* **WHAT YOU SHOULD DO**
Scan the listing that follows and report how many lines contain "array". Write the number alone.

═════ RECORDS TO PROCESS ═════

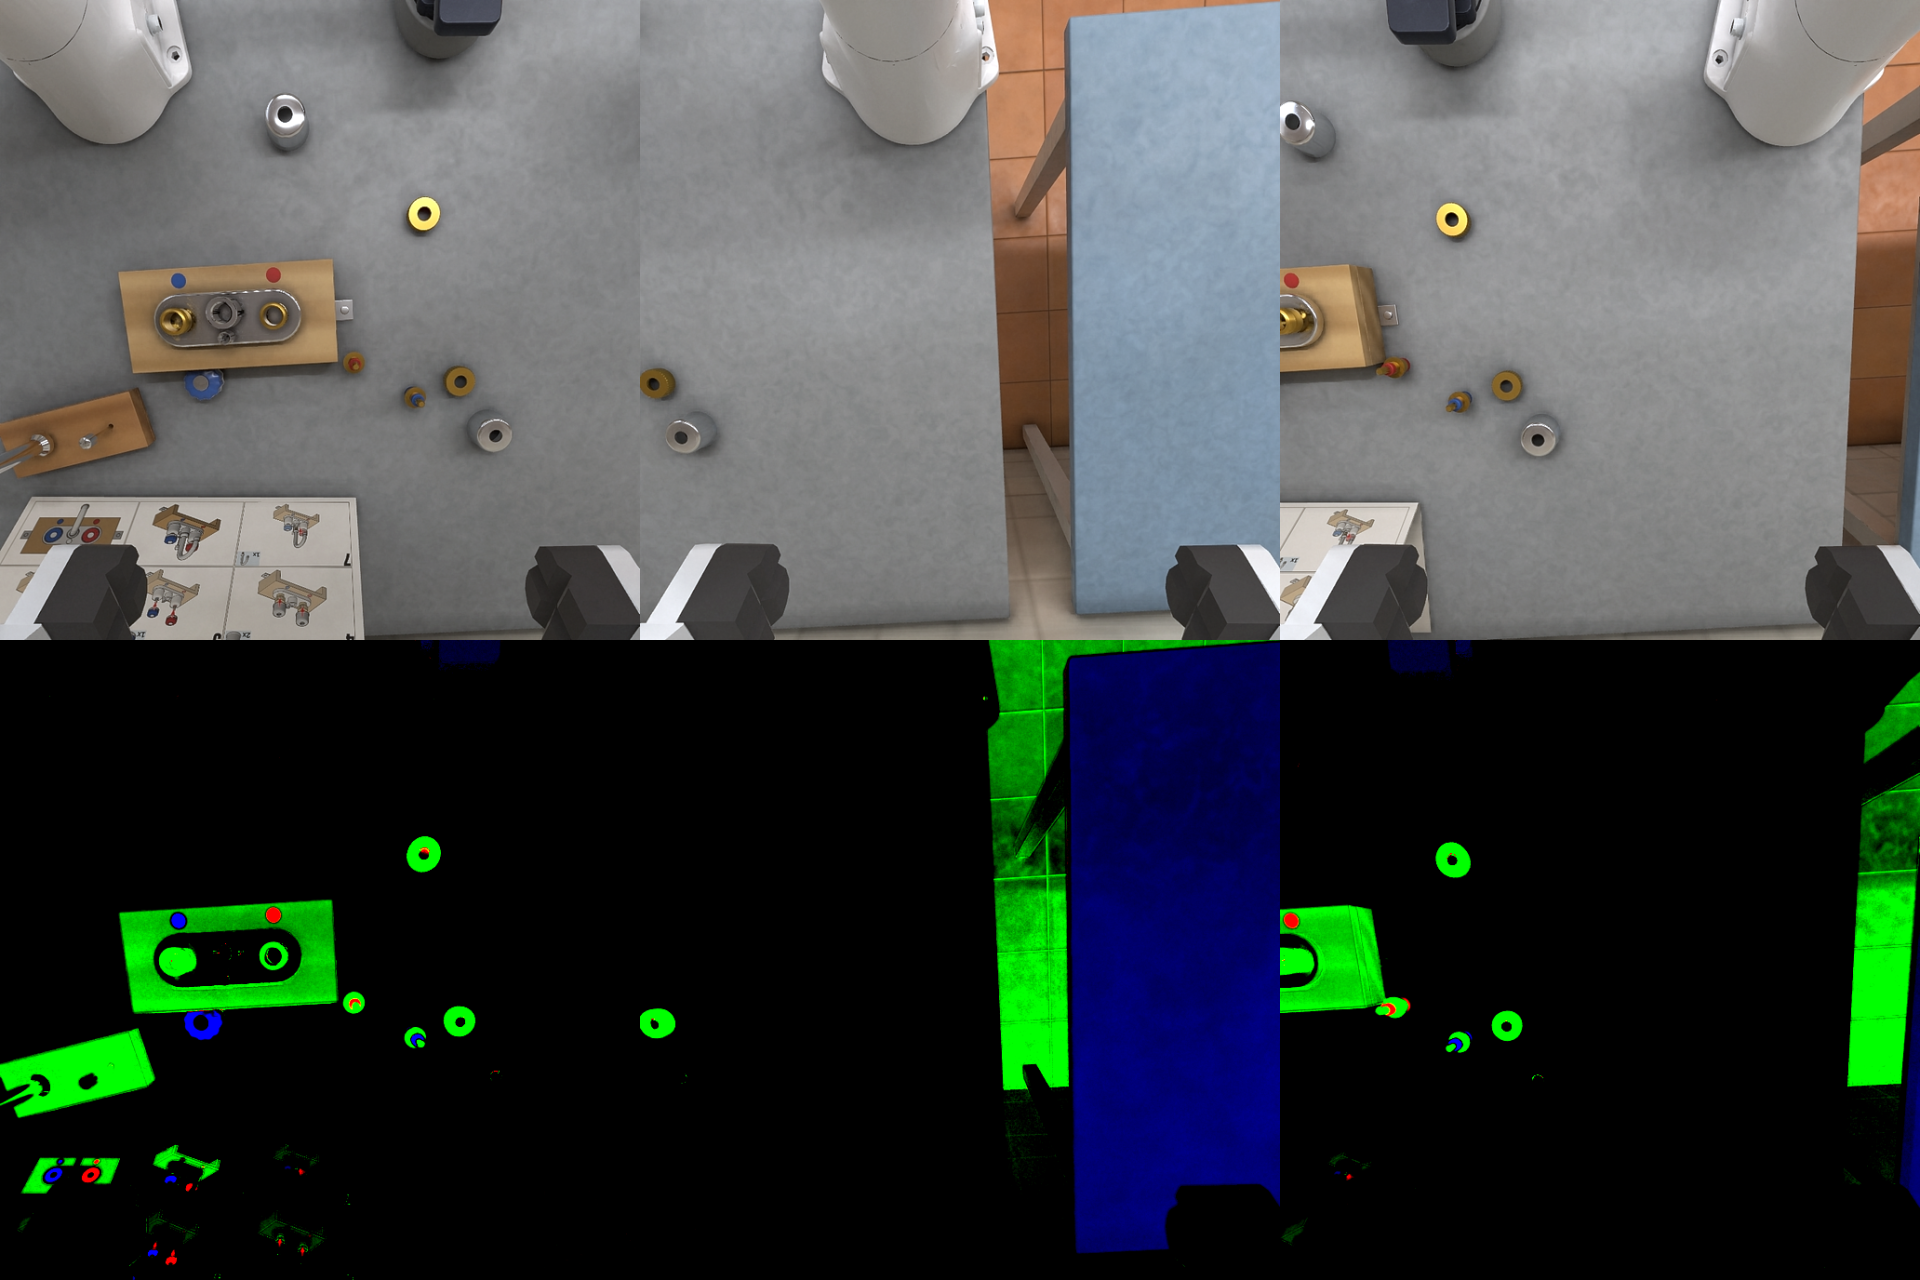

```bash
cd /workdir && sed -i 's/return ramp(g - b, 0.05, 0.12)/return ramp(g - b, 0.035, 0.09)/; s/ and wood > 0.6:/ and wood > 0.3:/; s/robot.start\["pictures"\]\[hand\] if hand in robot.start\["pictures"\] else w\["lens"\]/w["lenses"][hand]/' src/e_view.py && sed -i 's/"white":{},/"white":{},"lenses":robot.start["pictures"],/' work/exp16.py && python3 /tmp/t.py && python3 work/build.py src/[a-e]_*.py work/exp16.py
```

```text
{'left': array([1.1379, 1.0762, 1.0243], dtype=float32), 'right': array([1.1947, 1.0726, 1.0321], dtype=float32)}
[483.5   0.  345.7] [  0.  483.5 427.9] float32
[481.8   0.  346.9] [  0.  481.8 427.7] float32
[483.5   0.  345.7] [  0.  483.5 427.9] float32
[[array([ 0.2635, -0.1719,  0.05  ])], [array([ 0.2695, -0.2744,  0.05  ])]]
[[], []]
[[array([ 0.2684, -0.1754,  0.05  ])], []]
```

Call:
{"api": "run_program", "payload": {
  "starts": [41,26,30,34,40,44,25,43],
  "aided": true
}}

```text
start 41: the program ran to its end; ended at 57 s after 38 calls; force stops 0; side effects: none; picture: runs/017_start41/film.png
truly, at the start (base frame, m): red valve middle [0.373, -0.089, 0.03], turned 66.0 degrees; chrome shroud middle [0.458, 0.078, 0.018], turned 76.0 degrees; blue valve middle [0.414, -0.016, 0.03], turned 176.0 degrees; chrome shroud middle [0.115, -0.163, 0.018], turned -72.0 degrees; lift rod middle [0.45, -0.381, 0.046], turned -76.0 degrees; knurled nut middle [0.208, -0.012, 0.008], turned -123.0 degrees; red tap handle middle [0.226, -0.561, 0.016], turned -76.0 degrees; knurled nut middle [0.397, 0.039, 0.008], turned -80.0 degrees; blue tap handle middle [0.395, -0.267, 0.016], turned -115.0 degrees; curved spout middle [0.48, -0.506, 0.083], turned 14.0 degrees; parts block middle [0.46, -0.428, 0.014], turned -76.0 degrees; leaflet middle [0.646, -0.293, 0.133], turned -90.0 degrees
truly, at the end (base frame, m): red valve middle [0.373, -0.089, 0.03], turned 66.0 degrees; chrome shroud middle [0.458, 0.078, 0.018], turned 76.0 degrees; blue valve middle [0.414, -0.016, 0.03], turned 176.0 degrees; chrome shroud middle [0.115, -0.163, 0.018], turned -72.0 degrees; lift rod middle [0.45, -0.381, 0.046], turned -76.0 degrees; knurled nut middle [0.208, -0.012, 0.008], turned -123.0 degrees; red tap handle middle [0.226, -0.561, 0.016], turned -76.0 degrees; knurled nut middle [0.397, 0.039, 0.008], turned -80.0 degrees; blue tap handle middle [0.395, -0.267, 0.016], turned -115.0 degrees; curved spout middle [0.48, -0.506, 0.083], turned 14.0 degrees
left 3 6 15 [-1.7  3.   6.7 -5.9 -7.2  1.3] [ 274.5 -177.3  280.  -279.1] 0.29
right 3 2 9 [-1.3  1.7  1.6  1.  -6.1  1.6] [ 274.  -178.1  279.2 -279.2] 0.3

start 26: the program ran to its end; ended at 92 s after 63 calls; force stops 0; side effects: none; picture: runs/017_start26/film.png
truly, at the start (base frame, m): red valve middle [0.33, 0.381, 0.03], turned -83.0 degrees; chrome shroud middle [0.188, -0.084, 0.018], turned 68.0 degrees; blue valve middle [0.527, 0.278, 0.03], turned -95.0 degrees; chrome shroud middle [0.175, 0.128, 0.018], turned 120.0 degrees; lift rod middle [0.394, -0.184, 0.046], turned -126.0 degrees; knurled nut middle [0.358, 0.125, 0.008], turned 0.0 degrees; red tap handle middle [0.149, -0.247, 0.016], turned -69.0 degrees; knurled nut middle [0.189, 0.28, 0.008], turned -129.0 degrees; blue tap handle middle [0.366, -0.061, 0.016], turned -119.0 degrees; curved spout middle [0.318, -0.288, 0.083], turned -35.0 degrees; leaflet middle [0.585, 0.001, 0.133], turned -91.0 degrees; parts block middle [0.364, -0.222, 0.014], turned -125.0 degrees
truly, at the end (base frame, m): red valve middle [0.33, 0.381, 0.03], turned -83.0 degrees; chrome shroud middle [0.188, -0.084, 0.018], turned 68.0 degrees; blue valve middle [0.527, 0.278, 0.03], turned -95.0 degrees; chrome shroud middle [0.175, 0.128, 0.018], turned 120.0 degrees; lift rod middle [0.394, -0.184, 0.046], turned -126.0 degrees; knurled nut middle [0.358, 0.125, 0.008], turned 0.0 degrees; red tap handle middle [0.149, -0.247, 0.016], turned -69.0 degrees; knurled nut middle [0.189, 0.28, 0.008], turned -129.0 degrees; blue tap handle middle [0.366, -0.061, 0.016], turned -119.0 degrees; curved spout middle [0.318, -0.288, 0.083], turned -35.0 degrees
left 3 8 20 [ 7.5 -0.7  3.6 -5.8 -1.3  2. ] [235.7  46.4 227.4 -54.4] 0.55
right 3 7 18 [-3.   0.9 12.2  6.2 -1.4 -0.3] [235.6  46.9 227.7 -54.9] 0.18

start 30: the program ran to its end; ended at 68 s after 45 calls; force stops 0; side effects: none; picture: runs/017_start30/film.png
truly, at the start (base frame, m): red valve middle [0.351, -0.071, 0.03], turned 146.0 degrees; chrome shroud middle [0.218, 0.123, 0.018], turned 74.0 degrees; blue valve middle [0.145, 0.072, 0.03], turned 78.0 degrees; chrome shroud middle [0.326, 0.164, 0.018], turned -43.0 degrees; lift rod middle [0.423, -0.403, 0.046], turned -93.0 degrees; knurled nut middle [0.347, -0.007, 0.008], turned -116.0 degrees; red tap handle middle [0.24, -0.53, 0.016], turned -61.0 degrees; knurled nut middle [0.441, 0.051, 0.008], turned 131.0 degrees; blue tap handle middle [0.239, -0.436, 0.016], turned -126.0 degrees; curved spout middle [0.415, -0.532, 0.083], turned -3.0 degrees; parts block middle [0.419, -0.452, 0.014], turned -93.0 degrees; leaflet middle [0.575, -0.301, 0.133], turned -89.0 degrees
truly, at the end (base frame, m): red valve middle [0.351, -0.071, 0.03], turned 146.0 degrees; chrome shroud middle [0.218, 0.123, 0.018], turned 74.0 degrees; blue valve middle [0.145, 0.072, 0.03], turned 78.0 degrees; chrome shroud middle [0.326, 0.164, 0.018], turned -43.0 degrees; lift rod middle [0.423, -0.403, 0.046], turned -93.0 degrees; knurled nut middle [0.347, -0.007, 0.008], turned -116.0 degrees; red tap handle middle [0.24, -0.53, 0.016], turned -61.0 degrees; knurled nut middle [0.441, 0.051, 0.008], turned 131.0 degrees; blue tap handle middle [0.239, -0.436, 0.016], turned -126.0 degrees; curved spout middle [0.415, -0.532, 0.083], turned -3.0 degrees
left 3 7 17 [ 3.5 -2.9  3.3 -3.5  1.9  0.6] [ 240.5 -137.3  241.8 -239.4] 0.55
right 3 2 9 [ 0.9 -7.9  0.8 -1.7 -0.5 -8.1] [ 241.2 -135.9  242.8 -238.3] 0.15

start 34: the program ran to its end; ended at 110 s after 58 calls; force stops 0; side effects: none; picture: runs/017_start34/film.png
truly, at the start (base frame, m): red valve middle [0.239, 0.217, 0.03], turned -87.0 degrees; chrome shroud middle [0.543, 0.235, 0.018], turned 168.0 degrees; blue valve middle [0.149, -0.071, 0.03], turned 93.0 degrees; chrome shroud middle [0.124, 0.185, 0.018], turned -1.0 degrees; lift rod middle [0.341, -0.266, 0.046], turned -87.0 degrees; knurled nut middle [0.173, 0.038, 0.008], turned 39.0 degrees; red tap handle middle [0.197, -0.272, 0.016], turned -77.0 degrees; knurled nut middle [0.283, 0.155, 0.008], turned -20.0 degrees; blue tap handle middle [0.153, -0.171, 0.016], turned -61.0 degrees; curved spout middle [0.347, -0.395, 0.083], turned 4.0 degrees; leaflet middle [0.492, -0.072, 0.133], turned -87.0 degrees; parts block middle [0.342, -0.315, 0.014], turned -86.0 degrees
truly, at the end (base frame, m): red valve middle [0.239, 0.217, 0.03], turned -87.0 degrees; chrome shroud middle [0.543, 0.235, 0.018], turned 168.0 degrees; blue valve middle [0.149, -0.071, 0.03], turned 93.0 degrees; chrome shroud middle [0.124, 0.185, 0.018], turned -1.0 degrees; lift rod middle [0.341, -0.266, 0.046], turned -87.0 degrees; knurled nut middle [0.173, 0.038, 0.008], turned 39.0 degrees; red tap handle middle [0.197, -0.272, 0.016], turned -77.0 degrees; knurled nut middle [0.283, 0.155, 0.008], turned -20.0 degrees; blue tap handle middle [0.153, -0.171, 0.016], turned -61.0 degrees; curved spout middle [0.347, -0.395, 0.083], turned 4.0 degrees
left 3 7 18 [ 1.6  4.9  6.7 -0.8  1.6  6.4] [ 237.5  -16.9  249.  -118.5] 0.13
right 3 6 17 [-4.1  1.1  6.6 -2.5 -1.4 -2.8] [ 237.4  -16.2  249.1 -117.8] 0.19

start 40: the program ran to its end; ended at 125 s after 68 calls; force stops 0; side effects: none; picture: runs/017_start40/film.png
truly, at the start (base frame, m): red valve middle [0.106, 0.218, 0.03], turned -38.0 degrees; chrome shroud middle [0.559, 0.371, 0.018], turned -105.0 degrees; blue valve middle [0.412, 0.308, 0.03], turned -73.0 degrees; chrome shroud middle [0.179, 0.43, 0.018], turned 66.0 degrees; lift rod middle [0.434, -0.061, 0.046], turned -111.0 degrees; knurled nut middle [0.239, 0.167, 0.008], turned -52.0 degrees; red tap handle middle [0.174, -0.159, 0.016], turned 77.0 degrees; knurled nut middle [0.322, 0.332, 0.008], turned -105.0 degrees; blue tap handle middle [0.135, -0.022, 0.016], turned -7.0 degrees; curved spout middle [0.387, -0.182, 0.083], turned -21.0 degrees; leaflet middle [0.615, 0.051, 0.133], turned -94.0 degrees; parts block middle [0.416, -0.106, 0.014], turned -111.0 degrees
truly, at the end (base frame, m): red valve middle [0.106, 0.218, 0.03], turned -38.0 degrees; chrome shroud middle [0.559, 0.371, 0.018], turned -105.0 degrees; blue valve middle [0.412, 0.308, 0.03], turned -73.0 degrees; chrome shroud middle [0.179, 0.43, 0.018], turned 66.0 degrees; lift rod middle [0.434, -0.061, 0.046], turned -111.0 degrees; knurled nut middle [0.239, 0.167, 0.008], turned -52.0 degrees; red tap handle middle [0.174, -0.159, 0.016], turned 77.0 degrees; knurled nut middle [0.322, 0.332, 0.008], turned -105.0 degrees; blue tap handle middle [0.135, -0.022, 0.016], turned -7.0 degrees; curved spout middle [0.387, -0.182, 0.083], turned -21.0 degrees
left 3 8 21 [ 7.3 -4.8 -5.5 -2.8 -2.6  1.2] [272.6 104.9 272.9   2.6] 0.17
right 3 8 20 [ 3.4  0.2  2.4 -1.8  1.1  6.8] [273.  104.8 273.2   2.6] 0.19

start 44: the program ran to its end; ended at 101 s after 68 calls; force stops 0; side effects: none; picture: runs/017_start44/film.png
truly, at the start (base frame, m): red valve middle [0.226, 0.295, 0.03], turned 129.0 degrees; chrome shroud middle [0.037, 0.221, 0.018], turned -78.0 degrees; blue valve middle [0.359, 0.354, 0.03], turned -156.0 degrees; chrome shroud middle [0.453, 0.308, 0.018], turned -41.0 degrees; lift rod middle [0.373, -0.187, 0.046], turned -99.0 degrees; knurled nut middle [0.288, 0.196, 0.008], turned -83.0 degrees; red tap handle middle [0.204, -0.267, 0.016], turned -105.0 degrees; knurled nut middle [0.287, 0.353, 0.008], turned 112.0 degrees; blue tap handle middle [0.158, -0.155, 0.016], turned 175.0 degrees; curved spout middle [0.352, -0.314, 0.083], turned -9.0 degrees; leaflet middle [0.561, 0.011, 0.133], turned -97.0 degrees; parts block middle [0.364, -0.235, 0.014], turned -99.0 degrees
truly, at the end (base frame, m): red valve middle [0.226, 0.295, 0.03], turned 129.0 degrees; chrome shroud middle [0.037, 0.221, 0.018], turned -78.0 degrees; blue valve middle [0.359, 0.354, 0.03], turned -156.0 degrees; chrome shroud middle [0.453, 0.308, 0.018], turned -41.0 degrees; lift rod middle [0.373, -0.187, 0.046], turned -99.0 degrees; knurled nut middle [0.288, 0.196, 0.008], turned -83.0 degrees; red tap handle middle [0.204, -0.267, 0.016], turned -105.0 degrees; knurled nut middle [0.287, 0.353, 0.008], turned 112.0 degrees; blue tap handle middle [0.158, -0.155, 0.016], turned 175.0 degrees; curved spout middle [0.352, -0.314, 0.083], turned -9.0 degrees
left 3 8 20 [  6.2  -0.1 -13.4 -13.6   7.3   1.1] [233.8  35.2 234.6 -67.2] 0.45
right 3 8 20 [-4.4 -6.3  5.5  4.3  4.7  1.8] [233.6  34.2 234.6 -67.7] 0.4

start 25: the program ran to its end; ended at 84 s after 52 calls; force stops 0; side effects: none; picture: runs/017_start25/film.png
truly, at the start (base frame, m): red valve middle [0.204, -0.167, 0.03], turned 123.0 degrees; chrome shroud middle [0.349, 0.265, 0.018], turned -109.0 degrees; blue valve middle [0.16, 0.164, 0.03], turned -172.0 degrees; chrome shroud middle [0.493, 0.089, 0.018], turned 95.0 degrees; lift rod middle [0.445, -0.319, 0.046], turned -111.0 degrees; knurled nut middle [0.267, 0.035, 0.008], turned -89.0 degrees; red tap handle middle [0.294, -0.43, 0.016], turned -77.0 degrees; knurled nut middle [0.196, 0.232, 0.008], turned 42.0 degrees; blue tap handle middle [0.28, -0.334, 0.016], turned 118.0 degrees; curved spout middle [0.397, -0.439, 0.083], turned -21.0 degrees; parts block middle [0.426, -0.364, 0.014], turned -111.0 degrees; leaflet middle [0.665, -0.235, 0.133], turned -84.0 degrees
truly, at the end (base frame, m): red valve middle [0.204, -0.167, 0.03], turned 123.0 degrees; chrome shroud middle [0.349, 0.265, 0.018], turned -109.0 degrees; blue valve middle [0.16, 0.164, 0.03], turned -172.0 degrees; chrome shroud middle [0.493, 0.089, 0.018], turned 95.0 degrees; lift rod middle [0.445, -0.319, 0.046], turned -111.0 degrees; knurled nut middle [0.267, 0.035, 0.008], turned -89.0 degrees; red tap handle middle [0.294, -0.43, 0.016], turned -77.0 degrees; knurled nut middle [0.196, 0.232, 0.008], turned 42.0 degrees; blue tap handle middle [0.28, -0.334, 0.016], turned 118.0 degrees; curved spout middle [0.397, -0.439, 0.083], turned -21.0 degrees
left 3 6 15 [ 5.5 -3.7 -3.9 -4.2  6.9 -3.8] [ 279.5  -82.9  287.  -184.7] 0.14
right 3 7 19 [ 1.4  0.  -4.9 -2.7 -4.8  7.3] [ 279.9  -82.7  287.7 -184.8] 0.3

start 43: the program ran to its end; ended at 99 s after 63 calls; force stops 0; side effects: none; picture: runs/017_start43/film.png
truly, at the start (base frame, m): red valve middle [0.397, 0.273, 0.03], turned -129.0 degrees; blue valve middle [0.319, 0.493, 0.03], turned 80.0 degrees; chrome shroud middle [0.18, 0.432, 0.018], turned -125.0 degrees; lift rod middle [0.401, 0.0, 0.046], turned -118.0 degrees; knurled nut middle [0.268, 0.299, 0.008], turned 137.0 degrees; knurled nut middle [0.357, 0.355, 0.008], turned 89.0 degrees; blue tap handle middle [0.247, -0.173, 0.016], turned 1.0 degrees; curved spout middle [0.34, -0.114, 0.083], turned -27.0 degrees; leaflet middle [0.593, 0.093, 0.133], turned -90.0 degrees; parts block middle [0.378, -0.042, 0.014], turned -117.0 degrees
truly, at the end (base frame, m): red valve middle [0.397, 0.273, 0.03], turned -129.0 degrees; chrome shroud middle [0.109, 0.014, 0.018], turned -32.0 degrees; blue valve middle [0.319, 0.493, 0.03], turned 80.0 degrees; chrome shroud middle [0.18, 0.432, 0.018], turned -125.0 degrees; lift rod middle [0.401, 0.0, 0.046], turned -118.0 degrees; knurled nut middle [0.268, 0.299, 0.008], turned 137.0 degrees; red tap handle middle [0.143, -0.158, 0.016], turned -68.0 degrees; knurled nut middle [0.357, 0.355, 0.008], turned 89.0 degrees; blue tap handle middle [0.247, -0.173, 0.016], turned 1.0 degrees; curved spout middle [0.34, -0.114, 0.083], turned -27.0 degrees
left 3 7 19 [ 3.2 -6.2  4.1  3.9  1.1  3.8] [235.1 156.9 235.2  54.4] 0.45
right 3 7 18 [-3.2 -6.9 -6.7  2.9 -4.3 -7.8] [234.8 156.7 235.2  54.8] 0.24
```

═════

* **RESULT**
3